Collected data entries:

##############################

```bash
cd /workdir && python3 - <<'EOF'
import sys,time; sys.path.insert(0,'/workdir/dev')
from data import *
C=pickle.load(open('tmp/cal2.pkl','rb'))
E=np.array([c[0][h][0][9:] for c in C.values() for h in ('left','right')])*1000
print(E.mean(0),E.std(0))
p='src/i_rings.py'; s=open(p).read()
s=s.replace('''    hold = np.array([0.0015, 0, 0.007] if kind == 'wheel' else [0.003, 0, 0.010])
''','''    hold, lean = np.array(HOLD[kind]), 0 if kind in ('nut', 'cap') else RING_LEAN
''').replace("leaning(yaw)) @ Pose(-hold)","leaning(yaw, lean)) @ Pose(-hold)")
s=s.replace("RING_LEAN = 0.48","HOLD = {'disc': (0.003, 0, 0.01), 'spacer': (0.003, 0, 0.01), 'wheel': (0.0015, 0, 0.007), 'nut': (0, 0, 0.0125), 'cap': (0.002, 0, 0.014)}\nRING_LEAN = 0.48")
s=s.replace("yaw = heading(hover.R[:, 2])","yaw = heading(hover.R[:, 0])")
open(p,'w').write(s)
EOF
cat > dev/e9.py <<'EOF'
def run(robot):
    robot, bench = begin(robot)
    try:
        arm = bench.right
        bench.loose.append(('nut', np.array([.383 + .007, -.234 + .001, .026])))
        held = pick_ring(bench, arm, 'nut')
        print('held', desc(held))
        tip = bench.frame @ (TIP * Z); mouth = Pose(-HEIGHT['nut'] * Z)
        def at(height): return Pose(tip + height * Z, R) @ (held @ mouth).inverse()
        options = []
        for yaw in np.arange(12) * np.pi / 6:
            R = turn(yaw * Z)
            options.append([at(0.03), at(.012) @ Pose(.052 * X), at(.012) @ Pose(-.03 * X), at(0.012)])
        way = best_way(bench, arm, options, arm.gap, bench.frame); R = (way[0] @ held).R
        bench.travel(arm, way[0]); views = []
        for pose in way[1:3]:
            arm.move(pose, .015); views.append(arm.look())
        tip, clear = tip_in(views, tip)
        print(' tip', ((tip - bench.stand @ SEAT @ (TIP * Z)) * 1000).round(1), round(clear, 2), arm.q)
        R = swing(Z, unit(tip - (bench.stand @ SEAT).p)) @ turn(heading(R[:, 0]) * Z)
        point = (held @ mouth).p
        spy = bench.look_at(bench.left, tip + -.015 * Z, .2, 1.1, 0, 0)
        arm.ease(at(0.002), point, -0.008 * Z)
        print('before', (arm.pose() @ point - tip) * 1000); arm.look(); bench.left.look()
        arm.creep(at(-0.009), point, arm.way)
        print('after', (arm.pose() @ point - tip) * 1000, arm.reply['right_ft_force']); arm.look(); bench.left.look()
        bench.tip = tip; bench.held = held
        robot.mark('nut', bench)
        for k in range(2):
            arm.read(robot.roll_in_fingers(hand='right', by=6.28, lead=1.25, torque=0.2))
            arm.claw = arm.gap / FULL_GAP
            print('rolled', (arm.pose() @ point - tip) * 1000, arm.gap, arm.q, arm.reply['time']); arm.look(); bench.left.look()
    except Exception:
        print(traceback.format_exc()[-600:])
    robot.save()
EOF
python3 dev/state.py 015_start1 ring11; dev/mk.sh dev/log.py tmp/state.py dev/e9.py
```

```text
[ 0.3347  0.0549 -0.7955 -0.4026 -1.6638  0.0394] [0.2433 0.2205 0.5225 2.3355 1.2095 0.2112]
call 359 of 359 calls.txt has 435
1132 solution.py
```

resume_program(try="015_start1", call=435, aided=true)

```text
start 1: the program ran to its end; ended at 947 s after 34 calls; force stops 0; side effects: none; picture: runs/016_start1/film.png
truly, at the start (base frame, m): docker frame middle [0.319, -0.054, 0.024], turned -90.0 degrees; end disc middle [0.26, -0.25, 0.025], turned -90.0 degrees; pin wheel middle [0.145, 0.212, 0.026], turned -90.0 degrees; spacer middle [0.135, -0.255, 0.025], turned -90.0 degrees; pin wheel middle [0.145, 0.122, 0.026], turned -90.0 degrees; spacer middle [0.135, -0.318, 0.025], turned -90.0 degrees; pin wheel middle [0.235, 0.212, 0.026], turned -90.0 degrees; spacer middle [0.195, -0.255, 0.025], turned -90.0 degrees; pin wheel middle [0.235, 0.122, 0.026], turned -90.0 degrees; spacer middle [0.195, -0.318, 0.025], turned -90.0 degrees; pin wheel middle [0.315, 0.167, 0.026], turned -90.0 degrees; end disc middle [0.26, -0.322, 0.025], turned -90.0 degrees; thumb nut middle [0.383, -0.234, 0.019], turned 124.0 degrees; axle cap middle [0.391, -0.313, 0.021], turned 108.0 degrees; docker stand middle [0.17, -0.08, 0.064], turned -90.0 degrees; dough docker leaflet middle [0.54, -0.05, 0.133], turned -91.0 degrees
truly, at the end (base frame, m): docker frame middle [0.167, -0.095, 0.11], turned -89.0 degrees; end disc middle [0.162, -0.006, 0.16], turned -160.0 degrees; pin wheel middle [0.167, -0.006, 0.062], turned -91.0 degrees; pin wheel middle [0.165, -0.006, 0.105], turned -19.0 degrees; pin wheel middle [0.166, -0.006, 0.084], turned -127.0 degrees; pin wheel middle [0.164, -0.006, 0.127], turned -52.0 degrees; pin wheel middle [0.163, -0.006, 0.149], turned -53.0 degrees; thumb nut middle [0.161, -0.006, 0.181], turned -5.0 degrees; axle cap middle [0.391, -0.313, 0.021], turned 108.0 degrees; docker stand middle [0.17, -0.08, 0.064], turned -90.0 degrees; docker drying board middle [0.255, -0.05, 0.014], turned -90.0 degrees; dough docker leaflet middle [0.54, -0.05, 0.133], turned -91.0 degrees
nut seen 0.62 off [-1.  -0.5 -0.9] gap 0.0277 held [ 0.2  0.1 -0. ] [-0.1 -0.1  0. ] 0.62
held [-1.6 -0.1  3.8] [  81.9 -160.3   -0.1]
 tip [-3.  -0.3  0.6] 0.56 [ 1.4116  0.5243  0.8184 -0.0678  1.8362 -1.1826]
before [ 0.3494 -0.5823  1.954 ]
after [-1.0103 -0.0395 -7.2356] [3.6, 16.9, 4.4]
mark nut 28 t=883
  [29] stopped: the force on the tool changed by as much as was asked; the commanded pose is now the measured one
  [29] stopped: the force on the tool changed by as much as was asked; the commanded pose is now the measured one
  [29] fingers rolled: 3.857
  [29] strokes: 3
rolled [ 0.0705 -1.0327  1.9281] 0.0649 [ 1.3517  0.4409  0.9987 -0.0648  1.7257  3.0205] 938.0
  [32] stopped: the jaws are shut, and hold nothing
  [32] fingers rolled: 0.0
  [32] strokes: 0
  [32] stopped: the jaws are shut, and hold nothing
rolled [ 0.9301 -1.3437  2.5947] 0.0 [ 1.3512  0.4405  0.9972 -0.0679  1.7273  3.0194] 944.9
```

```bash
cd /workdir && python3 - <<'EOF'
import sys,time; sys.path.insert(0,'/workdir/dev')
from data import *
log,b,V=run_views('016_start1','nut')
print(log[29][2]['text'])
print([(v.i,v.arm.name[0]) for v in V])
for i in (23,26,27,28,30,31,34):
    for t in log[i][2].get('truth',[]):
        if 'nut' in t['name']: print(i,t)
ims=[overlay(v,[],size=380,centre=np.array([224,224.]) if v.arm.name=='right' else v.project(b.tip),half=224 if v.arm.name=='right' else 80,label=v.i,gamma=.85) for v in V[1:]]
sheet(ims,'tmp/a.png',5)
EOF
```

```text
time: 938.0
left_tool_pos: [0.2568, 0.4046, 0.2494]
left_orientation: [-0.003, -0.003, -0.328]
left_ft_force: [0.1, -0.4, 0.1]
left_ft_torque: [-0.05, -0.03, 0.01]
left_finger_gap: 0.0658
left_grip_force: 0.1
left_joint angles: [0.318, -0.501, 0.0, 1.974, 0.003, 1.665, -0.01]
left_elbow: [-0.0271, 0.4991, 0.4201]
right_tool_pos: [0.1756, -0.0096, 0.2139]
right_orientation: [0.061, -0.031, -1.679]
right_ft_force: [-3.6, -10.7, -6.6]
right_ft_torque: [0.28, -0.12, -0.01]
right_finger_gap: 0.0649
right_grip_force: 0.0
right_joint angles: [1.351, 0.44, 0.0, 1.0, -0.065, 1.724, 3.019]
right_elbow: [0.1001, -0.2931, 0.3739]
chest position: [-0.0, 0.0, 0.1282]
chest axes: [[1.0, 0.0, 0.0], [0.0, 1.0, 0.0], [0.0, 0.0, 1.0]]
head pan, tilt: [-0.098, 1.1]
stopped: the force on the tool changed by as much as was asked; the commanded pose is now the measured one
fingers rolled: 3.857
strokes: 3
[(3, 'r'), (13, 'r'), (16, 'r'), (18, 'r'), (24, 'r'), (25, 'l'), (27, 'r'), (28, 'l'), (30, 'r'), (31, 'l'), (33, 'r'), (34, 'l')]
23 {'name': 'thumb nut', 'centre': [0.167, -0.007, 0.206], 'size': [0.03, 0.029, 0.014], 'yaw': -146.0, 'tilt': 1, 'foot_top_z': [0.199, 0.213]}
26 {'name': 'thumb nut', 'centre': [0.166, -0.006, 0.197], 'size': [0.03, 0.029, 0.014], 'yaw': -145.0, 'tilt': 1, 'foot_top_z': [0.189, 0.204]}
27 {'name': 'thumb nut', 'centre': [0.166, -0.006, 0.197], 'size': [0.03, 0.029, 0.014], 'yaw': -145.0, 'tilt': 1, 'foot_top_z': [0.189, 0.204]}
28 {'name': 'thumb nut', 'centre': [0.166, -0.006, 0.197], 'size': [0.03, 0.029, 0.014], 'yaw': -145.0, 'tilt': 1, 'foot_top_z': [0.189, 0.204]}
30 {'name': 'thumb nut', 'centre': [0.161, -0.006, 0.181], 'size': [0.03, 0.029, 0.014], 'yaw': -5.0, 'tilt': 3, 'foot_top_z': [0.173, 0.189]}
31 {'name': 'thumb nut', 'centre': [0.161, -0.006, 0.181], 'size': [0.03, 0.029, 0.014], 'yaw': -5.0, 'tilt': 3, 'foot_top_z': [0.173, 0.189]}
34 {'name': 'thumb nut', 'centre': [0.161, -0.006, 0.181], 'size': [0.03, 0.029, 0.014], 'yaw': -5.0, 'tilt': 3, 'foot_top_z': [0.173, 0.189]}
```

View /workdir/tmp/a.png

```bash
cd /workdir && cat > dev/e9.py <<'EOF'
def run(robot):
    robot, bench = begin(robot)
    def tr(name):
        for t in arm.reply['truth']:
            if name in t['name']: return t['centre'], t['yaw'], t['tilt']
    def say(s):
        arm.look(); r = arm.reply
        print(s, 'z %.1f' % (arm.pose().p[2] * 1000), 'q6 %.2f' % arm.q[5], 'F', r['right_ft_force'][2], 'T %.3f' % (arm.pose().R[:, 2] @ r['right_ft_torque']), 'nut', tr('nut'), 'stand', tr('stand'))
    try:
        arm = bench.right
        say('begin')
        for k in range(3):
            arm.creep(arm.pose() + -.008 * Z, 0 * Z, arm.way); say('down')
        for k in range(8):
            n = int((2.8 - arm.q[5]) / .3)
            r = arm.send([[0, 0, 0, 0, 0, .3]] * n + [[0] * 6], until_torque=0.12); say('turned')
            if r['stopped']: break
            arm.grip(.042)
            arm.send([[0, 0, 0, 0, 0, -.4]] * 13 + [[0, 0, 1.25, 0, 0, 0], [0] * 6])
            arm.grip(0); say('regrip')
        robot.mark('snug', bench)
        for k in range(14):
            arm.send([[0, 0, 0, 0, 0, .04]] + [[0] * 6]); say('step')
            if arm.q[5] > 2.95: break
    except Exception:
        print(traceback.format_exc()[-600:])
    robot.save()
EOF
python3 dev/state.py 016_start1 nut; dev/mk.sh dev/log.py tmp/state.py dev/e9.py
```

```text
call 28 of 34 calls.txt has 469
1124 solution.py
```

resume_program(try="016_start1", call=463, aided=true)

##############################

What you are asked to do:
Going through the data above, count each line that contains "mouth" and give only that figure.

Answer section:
3